Im dunklen Stall kauen 20 Kühe wieder, gekettet an das 40 Jahre alte Gemäuer. «Das ist wie im Mittelalter hier», winkt ein Bauer aus dem Dorf ab, der zu Hause selber Kühe hat und Lämmel bei der Arbeit auf der Weide aushilft. Lämmel wiegelt ab: Kein Stall, auch kein moderner, sei ein guter Ort für Kühe. «Die gehören auf die Wiese.» Doch noch weht der Erzgebirgswind zu kalt über die 25 Hektar Weidefläche, die Lämmel außerhalb des Dorfes gehören. Aber eigentlich will er sie noch im Mai rausfahren lassen, immer zu fünft in dem hölzernen Viehanhänger.

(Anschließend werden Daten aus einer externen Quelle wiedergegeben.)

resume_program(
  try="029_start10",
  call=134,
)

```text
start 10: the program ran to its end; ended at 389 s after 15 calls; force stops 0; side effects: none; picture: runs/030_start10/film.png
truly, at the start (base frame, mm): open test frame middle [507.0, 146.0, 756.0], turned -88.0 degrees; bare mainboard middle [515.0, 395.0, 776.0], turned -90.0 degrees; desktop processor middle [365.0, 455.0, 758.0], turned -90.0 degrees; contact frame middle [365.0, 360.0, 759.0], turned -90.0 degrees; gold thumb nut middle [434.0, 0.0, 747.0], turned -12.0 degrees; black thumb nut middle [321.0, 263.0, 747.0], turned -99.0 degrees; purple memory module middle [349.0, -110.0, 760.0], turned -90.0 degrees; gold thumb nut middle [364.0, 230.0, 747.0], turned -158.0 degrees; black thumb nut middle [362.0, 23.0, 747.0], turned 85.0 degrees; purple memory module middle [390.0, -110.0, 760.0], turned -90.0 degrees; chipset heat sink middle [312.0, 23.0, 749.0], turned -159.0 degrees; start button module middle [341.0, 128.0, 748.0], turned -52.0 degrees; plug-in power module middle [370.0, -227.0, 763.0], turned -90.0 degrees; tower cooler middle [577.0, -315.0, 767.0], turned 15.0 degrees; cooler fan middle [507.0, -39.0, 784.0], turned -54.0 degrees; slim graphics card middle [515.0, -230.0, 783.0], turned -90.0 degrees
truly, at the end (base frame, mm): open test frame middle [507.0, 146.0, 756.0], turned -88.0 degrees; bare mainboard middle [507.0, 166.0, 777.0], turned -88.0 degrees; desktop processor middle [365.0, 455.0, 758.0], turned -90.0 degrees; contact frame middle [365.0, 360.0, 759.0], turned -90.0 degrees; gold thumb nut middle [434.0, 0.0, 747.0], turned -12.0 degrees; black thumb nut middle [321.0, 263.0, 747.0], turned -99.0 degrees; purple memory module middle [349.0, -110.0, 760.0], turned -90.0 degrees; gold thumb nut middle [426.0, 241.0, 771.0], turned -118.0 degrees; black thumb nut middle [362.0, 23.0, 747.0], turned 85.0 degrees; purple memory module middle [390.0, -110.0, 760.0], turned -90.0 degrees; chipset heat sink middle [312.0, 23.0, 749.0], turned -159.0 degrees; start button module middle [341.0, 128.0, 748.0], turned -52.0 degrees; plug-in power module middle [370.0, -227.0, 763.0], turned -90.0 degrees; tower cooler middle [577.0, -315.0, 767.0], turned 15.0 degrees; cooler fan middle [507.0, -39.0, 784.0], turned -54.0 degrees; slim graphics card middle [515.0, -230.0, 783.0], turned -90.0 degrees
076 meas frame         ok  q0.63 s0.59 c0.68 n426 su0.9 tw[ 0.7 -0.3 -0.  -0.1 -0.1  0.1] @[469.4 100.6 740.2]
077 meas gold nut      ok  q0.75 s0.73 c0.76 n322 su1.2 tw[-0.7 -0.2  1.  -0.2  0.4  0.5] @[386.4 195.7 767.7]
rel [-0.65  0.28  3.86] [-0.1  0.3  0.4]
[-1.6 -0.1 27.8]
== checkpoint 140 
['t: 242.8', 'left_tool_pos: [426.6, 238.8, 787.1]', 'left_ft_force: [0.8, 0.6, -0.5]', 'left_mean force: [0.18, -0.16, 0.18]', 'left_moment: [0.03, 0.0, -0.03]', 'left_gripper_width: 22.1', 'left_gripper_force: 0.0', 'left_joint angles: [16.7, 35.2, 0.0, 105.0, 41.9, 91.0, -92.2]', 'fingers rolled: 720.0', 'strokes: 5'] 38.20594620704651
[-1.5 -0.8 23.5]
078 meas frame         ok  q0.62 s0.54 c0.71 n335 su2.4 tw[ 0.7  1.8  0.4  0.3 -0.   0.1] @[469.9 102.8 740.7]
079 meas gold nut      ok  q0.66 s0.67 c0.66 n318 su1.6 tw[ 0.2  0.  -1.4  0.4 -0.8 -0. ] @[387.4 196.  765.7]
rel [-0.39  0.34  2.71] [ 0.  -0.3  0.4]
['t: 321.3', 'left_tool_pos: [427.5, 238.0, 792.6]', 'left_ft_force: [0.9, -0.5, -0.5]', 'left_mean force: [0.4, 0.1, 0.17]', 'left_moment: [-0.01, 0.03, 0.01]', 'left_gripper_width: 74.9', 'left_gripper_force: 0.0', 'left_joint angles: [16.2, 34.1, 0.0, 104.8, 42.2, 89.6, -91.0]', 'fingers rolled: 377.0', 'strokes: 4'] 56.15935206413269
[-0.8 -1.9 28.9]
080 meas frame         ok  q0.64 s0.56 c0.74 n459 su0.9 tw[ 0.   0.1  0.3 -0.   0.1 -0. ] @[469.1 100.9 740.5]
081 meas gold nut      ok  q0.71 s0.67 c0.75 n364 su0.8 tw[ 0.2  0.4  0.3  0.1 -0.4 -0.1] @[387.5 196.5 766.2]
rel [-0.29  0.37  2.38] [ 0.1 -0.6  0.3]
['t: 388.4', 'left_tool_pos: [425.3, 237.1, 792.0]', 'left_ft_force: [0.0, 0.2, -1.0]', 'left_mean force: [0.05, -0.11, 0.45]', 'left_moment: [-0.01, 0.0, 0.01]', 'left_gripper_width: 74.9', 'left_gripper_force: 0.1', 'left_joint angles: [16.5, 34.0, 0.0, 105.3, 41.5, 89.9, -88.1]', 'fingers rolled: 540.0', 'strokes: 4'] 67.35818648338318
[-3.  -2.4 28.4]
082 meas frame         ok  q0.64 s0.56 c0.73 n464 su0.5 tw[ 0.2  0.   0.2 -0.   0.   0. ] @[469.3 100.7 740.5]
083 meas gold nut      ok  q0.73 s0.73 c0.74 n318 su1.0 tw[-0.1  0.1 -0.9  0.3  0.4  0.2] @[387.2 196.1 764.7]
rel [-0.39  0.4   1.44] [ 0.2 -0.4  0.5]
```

«Das wird hier eh alles abgerissen»

Wenn Lämmel das Licht anknipsen will im Stall, sucht sein Handrücken an der Wand nach dem Schalter. Eigentlich reicht der Tag, der von draußen durch die offene Holztür fällt, aus, um den Schalter zu finden. «Wenn das mit den Augen nicht wäre», sagt Lämmel, «könnte ich es noch gut bis 70 schaffen.» Auf die Frage, wie lange es so noch gehen wird, wiegt Lämmel nur leicht seinen runden Kopf und sagt nichts.

Wie Lämmel finden mehr als 40 Prozent aller Bauern in Deutschland keinen Nachfolger. Die Grünen wollen deshalb die Hofabgabeklausel abschaffen, nach der Landwirte mit 65 erst Rente bekommen, wenn sie ihren Hof abgegeben haben. Dass Lämmel in drei Jahren keine Rente aus der Landwirtschaft bekommen könnte, stört den Bauern nicht – das schafft er schon irgendwie.

Ihn regt der Grund auf, warum sein Hof ohne Nachfolger bleiben könnte. «Landwirtschaft ist in Deutschland nur notwendiges Übel», sagt er. «Der Bauernstand zählt nichts und deswegen gibt es auch keinen echten Nachwuchs mehr.» Ein Freund von ihm, erzählt Lämmel, habe ein Praktikum in Neuseeland gemacht. «Der war in der Disco und die Mädchen hätten ihn gleich dort weggeheiratet.» Ein Bauer, das bedeute ein Dach über dem Kopf, Arbeit und Brot. Die Neuseeländer wissen das und Lämmel natürlich auch. Nur die meisten Deutschen begreifen es offenbar nicht.

Wer Lämmel so reden hört über seinen Beruf, glaubt sofort, dass er in den nächsten drei Jahren einen Nachfolger finden wird. Doch nur die wenigen steilen Stufen hinter der warmen Bauernküche hinunter ist der Idealismus zu Ende. «Was soll denn werden, mit diesem alten Hof, hier mitten am Markt?», fragt der Bauer aus dem Dorf und grinst über Lämmels Idee mit der Käserei. Der Dachdecker, der gerade die neue Dachrinne aus Holz angebracht hat, hat eine Antwort. «Abgerissen wird das hier bestimmt, wenn die beiden nicht mehr können.»